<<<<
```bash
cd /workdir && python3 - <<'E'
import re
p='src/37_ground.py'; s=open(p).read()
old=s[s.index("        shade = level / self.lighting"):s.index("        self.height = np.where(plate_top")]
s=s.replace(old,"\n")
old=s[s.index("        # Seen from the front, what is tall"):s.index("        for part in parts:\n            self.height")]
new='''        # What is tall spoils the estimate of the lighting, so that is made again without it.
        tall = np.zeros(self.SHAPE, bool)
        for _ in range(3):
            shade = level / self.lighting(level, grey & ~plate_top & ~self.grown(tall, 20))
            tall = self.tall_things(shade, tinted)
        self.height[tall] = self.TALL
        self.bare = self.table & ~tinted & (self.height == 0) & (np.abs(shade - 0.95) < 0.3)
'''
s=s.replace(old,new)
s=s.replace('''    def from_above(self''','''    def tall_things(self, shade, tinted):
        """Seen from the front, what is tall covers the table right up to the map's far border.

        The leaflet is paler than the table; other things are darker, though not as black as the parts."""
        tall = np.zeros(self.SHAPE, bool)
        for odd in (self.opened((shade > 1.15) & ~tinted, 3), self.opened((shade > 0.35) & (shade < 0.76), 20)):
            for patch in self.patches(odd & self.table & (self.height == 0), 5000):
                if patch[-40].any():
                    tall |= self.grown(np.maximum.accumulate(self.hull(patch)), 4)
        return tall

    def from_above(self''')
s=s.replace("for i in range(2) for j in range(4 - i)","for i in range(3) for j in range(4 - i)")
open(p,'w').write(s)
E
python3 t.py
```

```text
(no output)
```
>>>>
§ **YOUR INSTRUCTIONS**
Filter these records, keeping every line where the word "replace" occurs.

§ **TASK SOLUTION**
s=s.replace(old,"\n")
s=s.replace(old,new)
s=s.replace('''    def from_above(self''','''    def tall_things(self, shade, tinted):
s=s.replace("for i in range(2) for j in range(4 - i)","for i in range(3) for j in range(4 - i)")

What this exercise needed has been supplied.